The Mudcat Café TM
Thread #32925   Message #3692639
Posted By: Jim Carroll
09-Mar-15 - 12:42 PM
Thread Name: Never heard of Alex Campbell
Subject: RE: Never heard of Alex Campbell
"If he had tried hard to explain his views on the tradition in a better way to a wider audience, his impact on the folk scene"
You're assuming he didn't try Vic - if what's happening thirty years after his death is anything to go by, the revival wasn't exactly a "listening bank".
MacColl actually had a considerable following both for his singing and for his ideas, about ten 'Critics type' workshops dotted around the country (I ran one in Manchester Terry Whelan ran one after I moved to London).

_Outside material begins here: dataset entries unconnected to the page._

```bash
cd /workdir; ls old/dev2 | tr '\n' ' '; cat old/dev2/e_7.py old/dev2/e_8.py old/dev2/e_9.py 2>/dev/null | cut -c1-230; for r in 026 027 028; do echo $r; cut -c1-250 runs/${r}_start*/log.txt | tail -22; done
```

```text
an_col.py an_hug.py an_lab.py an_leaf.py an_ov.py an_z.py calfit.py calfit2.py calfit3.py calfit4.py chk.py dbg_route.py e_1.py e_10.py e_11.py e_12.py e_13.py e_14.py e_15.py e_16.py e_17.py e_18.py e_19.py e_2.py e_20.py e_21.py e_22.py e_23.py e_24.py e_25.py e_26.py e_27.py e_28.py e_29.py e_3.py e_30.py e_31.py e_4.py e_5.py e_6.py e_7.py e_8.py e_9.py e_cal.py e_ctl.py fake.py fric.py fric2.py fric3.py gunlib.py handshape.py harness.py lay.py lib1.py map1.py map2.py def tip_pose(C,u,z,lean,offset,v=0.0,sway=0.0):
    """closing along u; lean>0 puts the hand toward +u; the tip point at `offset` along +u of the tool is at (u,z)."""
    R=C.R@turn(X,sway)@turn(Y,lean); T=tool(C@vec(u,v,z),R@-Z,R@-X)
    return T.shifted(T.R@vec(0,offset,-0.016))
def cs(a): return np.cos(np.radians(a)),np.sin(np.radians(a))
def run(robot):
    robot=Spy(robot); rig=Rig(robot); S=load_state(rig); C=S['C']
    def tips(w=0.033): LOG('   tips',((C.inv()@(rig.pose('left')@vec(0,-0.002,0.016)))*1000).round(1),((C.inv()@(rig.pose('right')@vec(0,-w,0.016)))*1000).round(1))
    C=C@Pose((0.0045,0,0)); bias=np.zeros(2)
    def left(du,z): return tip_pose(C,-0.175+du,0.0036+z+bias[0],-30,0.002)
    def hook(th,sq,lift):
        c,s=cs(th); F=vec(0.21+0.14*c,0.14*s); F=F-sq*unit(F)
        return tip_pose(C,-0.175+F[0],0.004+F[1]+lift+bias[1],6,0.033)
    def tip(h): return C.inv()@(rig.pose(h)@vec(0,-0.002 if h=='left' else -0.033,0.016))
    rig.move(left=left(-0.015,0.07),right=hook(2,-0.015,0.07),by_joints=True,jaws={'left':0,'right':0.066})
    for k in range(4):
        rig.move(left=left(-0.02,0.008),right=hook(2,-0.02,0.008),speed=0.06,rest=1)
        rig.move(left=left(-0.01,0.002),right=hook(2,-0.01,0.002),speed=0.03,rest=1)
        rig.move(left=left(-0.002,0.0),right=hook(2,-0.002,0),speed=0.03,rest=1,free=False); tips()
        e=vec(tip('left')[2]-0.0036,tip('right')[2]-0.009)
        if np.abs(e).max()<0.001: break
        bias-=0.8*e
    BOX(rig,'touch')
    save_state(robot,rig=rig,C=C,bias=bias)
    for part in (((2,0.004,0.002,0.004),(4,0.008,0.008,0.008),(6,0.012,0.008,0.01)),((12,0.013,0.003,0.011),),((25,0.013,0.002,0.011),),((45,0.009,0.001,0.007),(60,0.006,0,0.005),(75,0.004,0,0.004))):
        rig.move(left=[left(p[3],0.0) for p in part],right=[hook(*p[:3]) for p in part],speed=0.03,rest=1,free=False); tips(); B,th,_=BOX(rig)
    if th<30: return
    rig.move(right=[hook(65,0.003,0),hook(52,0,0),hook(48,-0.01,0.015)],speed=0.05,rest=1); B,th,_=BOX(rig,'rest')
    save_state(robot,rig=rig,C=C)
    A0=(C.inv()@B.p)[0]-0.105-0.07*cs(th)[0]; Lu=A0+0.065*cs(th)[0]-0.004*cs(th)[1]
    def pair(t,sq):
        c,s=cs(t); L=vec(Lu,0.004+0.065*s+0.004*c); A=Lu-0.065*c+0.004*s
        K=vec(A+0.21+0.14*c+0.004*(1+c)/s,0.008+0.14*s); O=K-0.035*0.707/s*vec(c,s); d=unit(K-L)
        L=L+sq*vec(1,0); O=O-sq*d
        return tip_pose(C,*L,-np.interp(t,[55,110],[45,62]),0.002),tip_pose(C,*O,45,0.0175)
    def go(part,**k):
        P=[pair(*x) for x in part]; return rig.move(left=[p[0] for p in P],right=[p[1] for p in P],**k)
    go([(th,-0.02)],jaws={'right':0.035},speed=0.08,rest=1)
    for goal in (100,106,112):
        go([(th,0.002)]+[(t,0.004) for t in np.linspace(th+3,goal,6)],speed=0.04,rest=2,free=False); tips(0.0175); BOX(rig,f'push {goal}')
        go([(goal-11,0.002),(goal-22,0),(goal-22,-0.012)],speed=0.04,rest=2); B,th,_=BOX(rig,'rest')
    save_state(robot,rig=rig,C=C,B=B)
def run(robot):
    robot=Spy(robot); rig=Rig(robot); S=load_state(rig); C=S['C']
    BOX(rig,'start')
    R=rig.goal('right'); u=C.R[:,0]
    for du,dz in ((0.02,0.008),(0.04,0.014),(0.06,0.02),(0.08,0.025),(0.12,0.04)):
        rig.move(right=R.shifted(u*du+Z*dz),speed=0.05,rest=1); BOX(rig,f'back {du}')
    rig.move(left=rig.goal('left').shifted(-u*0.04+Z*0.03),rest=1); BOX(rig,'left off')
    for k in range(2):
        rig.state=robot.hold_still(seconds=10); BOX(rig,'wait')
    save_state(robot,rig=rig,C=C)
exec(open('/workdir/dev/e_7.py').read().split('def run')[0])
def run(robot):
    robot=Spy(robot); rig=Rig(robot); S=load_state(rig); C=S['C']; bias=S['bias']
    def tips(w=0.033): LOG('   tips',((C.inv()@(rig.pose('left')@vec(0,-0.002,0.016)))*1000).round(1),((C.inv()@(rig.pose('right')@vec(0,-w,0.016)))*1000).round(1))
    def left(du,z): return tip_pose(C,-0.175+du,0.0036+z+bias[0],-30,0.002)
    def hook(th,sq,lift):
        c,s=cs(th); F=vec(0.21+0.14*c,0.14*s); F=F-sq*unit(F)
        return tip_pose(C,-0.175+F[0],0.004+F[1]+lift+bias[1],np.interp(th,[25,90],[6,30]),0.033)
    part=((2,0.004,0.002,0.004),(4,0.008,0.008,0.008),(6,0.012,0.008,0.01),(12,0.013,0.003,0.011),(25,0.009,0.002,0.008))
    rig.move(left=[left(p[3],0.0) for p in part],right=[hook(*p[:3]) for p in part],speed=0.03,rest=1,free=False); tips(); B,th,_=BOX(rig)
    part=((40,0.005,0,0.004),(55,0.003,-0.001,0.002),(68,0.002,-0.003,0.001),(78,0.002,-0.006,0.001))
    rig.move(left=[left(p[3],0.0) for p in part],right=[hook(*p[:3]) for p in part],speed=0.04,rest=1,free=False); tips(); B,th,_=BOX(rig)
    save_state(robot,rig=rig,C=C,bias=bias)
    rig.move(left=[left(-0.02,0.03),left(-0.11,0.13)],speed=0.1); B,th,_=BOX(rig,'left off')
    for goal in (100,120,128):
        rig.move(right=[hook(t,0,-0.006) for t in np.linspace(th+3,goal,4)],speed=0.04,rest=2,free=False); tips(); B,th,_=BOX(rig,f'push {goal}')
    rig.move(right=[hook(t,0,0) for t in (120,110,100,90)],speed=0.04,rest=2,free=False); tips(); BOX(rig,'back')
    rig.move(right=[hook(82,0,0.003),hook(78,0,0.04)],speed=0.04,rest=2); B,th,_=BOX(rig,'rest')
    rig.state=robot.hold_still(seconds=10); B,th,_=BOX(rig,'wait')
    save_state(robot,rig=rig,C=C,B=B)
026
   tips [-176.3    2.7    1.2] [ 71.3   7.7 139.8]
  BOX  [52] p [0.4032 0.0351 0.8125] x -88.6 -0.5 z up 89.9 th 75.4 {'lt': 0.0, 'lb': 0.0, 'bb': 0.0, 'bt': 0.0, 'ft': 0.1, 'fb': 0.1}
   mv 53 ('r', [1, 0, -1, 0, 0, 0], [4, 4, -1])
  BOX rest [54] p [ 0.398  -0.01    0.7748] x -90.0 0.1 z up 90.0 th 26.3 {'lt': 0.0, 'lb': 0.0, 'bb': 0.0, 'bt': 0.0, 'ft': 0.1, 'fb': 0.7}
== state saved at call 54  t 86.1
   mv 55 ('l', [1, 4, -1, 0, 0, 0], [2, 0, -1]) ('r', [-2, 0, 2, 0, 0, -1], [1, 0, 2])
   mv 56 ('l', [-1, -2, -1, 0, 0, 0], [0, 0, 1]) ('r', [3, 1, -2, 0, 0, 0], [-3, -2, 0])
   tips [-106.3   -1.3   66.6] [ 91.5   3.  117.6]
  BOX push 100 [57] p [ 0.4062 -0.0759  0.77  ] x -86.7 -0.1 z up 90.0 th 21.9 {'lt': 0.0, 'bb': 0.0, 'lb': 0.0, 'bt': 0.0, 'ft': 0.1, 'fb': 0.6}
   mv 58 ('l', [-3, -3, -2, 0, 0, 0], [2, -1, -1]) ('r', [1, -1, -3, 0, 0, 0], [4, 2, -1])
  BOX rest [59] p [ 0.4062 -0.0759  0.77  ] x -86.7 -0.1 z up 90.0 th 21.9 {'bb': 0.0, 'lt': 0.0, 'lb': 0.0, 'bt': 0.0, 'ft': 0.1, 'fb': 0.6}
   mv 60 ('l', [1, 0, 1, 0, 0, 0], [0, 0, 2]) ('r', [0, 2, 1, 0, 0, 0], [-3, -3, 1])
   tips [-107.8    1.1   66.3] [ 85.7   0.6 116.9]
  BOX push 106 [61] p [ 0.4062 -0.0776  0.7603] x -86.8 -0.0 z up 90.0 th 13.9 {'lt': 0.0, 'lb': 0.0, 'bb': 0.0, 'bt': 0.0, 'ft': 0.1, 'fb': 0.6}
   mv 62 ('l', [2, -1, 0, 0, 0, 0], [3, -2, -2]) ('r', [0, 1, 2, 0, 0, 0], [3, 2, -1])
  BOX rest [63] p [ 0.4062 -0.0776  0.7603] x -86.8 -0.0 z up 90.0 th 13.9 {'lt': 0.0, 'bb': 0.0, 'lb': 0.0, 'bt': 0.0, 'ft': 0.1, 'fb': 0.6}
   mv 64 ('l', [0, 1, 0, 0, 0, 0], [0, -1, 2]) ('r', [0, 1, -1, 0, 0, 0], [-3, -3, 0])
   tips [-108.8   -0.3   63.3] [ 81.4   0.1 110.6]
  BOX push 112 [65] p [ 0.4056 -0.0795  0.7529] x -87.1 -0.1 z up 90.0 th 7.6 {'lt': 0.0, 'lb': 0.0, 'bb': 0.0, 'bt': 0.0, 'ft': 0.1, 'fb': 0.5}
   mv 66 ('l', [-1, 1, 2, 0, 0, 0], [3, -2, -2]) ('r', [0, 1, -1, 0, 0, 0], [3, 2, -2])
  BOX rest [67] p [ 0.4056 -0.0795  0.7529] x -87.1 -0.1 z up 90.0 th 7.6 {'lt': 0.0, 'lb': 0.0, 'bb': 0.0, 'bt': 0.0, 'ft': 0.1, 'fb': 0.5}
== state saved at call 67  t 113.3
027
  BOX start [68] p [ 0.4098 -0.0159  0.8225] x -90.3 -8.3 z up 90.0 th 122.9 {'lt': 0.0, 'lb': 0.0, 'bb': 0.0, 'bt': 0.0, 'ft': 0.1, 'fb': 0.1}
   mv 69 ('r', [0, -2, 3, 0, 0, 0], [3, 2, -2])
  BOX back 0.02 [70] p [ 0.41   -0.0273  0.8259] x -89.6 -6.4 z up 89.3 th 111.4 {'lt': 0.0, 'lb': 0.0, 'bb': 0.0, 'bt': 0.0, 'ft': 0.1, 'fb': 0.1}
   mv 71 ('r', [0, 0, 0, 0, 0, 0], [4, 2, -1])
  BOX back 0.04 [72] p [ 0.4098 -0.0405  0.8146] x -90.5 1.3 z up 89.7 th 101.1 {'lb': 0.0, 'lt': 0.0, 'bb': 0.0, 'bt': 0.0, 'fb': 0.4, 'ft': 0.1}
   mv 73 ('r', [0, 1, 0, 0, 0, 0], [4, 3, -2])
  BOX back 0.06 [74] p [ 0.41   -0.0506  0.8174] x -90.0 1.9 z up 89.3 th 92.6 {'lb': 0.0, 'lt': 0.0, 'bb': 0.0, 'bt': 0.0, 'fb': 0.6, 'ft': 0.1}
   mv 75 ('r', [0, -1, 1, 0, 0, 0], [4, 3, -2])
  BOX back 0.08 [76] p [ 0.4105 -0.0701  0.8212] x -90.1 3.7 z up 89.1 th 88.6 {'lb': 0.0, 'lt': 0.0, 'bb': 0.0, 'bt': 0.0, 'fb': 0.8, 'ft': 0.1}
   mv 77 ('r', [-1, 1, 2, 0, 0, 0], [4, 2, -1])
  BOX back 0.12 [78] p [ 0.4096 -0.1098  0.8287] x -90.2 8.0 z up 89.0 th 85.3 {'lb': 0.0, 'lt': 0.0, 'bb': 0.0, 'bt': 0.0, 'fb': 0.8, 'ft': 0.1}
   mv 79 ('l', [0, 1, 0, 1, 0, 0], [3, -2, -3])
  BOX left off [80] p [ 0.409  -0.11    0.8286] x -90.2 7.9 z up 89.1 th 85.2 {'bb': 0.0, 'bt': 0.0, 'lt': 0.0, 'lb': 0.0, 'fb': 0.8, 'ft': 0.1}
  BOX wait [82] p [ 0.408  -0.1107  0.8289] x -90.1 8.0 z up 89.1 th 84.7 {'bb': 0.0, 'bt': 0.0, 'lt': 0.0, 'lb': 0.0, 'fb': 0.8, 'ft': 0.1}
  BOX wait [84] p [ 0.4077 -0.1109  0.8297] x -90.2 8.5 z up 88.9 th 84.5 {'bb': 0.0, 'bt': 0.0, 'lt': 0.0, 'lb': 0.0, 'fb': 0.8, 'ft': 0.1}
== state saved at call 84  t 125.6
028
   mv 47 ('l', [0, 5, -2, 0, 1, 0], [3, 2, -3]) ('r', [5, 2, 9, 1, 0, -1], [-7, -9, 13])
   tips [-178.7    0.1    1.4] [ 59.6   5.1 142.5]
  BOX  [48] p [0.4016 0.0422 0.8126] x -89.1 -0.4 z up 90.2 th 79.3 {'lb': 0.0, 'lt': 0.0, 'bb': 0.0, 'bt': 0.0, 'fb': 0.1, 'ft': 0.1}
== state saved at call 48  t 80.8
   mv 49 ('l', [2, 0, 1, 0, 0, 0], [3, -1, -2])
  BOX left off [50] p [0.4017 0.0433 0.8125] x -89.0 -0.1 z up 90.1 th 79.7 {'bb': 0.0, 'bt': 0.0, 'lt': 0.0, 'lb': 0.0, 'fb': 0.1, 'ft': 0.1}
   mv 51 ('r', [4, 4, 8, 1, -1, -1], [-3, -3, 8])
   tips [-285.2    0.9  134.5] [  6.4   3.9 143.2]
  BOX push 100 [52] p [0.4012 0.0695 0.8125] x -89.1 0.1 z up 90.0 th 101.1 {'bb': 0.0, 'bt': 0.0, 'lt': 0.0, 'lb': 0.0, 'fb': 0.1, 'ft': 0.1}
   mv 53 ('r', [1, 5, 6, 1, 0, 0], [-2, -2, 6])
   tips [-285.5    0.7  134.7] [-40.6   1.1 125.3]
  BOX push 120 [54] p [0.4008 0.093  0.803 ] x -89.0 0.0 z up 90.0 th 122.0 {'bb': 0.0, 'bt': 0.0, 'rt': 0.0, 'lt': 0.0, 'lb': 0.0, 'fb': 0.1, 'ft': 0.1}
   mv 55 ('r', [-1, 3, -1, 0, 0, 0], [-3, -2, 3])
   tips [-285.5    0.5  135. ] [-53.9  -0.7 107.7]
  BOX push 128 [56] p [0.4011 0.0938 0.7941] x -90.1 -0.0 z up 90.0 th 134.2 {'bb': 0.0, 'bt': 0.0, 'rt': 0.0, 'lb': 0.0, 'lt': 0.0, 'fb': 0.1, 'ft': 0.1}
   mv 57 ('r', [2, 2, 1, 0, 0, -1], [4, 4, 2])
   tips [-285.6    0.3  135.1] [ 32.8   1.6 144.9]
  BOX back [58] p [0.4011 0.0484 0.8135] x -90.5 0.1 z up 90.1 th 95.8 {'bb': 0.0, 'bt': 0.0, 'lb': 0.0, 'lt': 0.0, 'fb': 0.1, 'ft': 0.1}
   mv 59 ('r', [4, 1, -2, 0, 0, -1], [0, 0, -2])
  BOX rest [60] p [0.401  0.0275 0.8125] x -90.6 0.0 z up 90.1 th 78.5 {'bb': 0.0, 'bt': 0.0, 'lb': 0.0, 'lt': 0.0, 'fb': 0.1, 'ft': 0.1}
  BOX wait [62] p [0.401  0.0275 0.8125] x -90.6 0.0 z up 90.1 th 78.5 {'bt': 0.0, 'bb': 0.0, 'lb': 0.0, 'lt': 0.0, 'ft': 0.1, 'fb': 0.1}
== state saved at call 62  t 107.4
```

The old guard made pretty sure that the ideas that were coming from some of the policy clubs and workshops weren't taken seriously and even developed a launguage to make sure they weren't "purist", "finger-in-ear", "folk police"... still pretty much in currency.
A group of people, Bob Davenport, Terry Whelan and Harry Boardman among them, expressed some doubts with what was happening in the revival, approached Ewan and asked him to run classes - he refused, and instead, said he would be prepared to run a self-help group.
The Critics Group rn for nearly ten years and was disbanded as a Singers group in 1972, in order to form an acting group - which broke up in disarray a year later.
MacColl could have tried harder with his arguments, but he decided, why bother - I was was critical of his doing so - but the last couple of months trying to get people to even look at some of the work we did has pretty well brought me around to "why bother" - why talk to a wall when you can go and build your own house?
I know that the Group produced a totally unprecedented body of work on song - don't know anybody who came anywhere near to doing so.
And guess what - you still end up talking to that feckin' wall when you try to discuss it.
Discussion on MacColl, never get beyond the 'Arthur Two-Sheds' Jackson stage (present company sadly not excepted), discussions on 'what is folk song' are a no-go area and you have to send a scouting party out to find if a club advertising itself as "folk" actually caters for those of us who actually like and believe we know what a folk song is.
Household name or not, I have to admit, beyond a handful of recordings I heard and wasn't particularly impressed by, I wouldn't have put myself too far out to listen to Jeremy Taylor and wouldn't have been able to single him out from so many others on the part of the folk scene I wasn't involved in - busy days back then.